Figure 1: Behavioral task, recording sites, receptive fields, and schematic of hypotheses.

A: Schematic of the motion direction change detection task. The monkeys were cued in blocks of trials to expect changes in motion direction at one of two spatial locations (cue was 80% valid). The monkey started the trial by fixating a central spot. Two small Gabor stimuli synchronously flashed on for 200ms and off for a randomized period of 200–400ms. One of the stimuli was positioned inside the joint receptive fields of the MT and SC neurons, and the other was placed in the opposite hemifield. Both stimuli moved in a direction that was chosen to drive the MT population well. After a randomized number of stimulus presentations (between 2 and 13), the direction of one of the stimuli changed. The monkeys were rewarded for making a saccade to the direction change in either location. We analyzed neuronal responses to all identical stimulus presentations except the first to minimize the effect of adaptation.

B: Illustration of recording locations. Populations of MT and SC neurons were recorded with linear 24-channel moveable probes from the right hemisphere of two monkeys as they were doing the behavioral task described in (A).

C: Receptive field locations of recorded units from an example recording session. The dots represent the receptive field centers of 28 MT (red) and 26 SC (blue) units. The circles represent the size and location of the median receptive field from each area.

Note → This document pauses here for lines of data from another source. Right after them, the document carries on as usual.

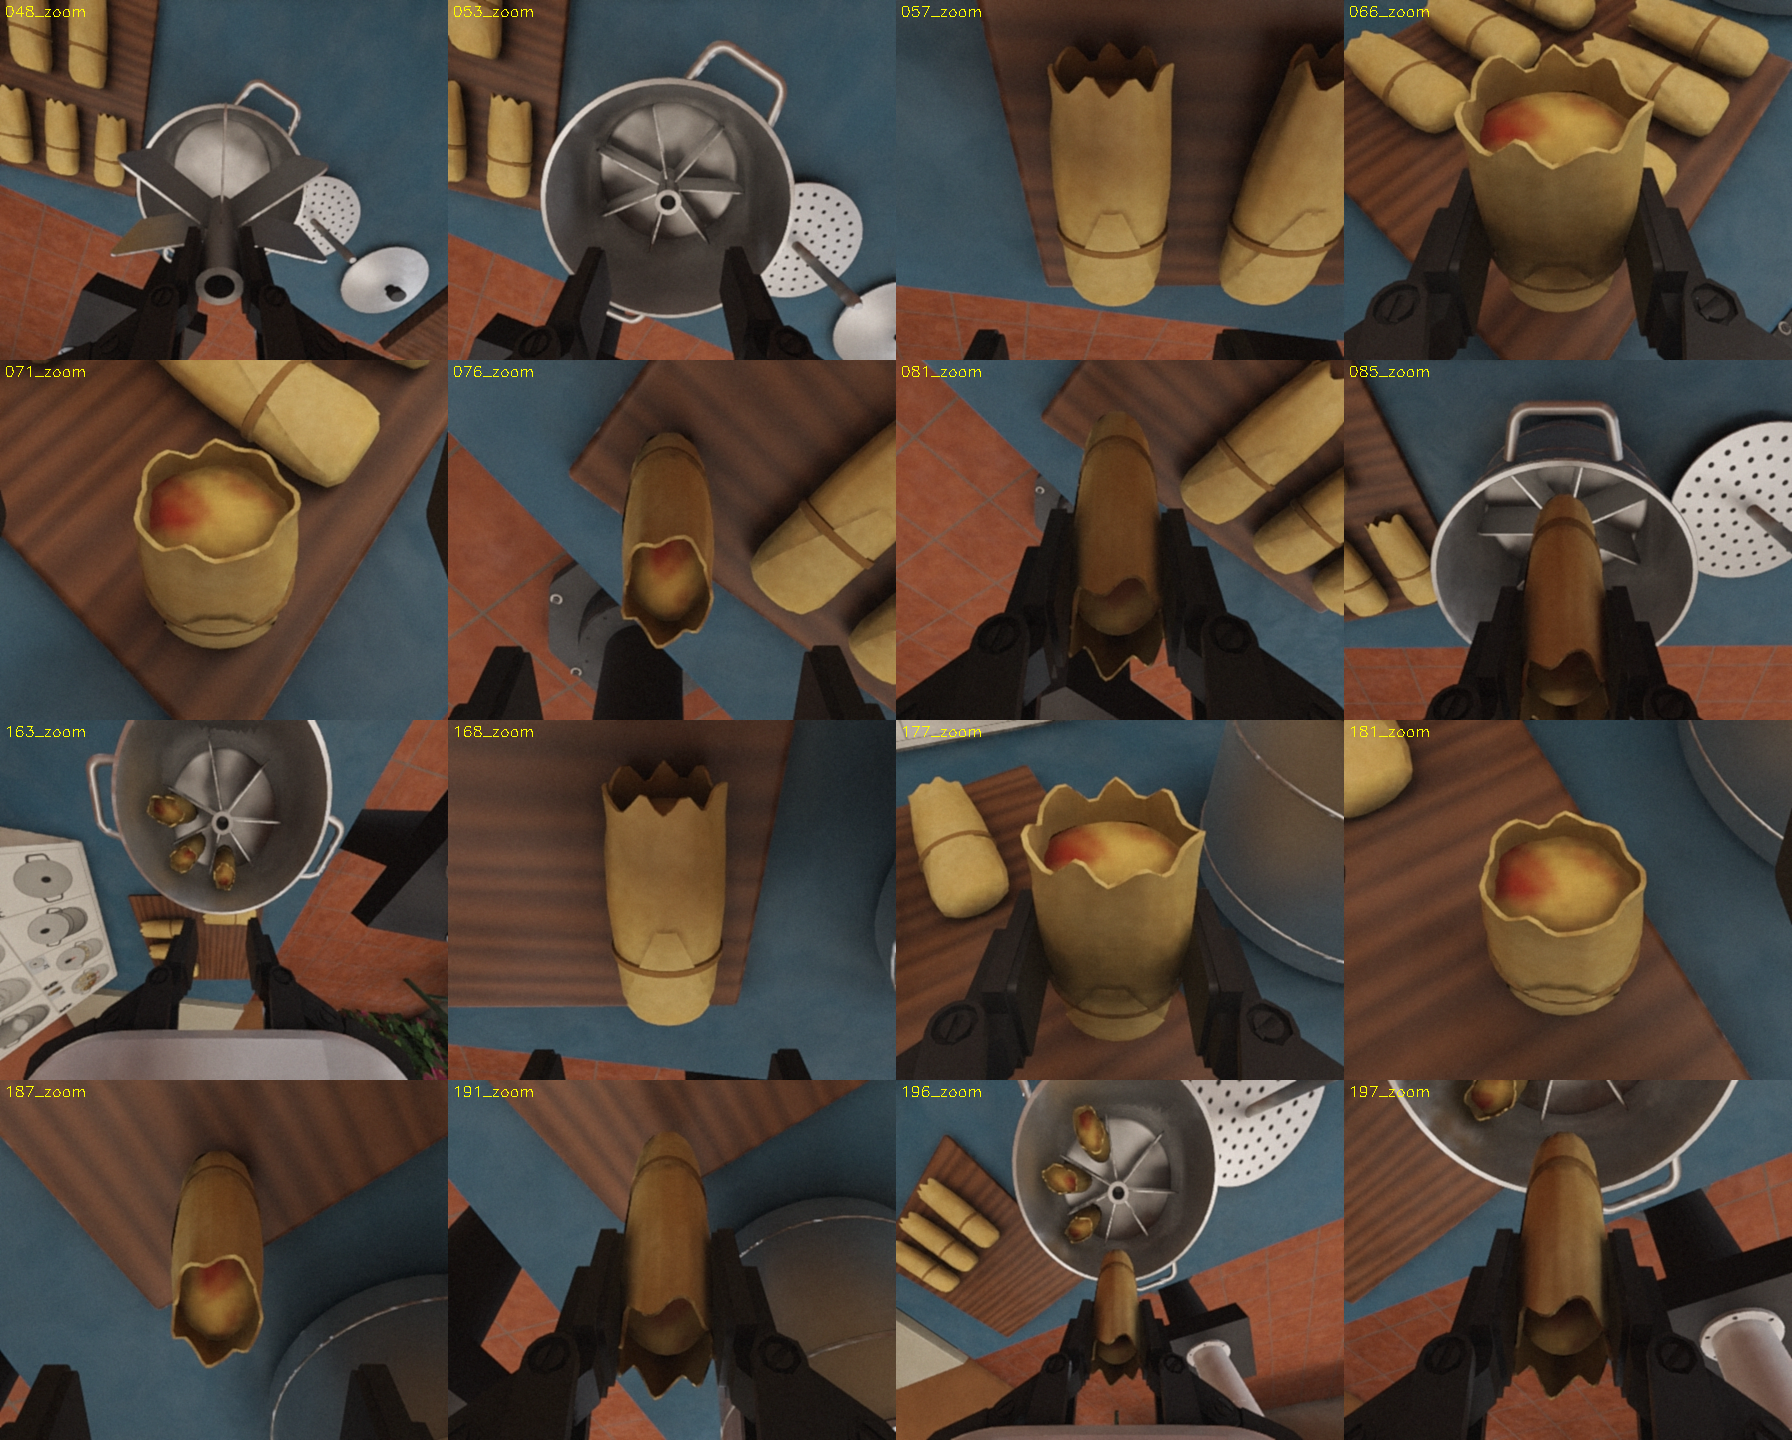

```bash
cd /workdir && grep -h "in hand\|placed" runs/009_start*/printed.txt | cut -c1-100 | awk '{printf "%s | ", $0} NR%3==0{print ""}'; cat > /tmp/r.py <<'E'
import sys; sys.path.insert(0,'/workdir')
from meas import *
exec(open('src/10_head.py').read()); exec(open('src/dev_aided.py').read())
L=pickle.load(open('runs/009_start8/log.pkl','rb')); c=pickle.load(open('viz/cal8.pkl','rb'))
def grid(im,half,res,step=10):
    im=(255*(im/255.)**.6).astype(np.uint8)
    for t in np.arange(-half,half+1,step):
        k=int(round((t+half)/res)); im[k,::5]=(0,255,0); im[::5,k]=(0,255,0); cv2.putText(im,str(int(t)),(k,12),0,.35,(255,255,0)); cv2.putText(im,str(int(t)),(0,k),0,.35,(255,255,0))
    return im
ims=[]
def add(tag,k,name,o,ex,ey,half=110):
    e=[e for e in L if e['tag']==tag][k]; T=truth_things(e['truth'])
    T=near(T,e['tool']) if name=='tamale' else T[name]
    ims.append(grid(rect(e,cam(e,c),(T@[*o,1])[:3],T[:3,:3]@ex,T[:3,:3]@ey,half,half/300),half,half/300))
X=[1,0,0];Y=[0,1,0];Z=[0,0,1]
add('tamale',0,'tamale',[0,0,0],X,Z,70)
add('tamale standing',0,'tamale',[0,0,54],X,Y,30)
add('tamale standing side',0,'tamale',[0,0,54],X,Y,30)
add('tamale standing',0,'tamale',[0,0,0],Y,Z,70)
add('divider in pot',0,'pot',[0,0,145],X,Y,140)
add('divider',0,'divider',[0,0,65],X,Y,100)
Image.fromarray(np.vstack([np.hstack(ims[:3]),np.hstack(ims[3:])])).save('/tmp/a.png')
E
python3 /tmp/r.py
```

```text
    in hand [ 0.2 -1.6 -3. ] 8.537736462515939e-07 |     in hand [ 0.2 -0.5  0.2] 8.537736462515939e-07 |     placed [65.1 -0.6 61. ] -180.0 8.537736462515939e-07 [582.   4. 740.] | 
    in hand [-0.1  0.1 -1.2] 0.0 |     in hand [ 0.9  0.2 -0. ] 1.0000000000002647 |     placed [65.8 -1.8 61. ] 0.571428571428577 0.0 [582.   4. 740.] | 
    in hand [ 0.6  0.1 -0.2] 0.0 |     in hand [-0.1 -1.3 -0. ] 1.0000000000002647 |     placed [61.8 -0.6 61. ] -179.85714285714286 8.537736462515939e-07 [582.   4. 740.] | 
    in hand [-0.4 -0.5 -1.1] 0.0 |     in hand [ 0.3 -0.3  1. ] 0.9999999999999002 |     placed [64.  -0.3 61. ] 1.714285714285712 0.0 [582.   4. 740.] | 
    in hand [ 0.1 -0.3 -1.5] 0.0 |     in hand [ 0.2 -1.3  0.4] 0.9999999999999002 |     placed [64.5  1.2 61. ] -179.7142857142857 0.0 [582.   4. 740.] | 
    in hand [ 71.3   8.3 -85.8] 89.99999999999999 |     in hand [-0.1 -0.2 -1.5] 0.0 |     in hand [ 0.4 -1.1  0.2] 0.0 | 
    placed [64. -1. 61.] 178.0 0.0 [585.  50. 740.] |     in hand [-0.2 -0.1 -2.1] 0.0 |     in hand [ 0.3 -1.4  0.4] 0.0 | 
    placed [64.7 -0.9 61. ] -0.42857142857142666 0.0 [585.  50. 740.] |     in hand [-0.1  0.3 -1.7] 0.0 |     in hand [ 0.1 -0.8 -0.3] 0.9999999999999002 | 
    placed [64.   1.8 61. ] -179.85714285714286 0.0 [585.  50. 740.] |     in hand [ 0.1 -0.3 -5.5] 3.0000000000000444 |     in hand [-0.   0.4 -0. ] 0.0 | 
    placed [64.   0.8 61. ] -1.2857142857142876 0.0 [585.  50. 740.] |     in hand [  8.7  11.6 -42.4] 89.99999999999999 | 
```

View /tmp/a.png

D: Schematics describing the hypotheses about attention-related changes in information flow between two areas. Each icon depicts the response space of the source area (the responses of the first n neurons or principal components, for instance), and orange and blue surfaces that represent two subspaces for the private or shared fluctuations in neural activity respectively. The two rows of icons represent the attended and unattended conditions (when attention was directed toward or away from the receptive fields of the recorded neurons), and each column describes the expected result of each of the following hypothesis. (left) Attention could alter the dimensionality of the private, shared, or both subspaces. If attention only modified local representations, then the number of private dimensions that explain the local neural fluctuations would change. (middle) Alternatively, attention could modulate information flow by enhancing or diminishing the extent to which neural activity in a target population tracks the neural activity of its source. If attention acted via this mechanism locally, then prediction would improve in private dimensions. (right) If attention modulated functional communication by modulating information flow across areas, then prediction would improve in shared dimensions.